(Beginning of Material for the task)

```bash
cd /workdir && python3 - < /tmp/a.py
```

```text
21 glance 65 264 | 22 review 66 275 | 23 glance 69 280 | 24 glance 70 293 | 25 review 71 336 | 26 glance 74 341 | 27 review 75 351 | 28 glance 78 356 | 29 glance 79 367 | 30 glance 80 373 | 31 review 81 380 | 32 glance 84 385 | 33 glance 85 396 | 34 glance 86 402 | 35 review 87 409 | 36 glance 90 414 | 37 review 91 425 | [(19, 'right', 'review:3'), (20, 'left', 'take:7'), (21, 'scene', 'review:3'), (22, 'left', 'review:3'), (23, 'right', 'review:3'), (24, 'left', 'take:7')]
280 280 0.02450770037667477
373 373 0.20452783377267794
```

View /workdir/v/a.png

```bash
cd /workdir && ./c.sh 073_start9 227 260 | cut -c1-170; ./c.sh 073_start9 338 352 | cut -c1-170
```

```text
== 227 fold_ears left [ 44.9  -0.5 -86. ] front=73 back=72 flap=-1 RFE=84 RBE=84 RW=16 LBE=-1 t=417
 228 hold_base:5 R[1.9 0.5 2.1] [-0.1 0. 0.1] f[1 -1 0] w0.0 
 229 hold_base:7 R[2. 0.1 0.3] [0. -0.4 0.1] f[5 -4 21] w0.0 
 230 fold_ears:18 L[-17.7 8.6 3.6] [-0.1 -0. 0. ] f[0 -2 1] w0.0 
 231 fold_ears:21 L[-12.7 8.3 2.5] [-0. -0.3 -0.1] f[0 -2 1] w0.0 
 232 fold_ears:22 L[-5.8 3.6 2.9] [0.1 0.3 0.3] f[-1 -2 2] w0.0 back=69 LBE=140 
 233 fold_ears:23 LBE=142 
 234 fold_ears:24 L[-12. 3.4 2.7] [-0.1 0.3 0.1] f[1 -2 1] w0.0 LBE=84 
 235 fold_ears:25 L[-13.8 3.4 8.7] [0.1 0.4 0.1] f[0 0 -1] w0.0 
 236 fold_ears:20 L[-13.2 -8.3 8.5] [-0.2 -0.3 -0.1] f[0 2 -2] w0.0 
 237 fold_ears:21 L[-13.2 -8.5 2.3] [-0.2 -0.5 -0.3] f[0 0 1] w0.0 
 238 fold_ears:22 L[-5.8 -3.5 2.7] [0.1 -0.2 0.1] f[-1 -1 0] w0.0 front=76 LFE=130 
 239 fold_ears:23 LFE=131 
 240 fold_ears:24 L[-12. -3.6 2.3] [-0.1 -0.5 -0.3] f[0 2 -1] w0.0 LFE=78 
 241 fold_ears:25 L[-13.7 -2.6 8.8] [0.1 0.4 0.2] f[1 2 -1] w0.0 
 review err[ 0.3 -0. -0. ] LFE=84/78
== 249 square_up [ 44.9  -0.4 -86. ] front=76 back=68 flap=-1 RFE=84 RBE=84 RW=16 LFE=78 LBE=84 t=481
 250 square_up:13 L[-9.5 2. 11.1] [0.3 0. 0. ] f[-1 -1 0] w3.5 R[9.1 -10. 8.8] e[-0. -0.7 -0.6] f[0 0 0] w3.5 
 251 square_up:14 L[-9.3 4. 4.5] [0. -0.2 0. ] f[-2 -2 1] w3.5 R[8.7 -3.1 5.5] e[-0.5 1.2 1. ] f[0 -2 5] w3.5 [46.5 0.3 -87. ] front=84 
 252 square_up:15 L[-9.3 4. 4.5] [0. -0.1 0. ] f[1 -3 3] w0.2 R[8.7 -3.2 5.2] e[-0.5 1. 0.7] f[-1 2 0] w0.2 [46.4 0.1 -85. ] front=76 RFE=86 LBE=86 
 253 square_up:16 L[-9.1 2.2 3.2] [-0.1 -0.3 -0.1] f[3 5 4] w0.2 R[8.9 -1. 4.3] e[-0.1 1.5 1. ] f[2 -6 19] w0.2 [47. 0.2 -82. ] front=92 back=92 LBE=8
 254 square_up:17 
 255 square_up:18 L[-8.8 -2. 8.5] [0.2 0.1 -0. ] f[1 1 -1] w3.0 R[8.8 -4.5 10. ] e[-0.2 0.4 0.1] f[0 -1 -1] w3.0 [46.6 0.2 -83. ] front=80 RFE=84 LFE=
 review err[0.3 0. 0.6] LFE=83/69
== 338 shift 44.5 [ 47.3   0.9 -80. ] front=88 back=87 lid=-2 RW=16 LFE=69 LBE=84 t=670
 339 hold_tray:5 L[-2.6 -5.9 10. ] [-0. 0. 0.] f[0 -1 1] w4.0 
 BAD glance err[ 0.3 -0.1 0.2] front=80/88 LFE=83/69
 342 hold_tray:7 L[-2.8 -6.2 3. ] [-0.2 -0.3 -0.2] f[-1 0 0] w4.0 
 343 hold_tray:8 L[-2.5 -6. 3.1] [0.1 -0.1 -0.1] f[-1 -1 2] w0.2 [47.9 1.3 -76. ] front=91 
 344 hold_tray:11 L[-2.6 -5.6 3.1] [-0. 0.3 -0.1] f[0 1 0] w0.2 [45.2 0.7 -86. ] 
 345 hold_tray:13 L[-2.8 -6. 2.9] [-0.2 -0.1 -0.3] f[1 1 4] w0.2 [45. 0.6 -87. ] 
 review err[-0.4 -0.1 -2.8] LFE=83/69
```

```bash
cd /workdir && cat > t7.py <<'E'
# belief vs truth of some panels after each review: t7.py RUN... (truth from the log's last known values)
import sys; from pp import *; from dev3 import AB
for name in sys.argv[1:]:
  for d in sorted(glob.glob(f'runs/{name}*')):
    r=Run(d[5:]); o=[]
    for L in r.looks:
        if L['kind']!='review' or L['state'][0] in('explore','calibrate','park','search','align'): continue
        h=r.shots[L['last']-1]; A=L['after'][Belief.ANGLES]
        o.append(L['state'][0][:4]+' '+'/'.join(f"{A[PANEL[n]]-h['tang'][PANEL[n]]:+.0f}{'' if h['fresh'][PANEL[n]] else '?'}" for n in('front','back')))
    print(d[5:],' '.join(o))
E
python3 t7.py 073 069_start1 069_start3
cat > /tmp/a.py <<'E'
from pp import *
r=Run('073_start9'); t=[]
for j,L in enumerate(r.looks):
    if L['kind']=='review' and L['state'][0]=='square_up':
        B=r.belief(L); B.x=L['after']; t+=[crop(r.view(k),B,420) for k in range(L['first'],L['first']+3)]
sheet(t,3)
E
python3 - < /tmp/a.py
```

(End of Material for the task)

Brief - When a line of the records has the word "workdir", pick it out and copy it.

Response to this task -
cd /workdir && python3 - < /tmp/a.py
View /workdir/v/a.png
cd /workdir && ./c.sh 073_start9 227 260 | cut -c1-170; ./c.sh 073_start9 338 352 | cut -c1-170
cd /workdir && cat > t7.py <<'E'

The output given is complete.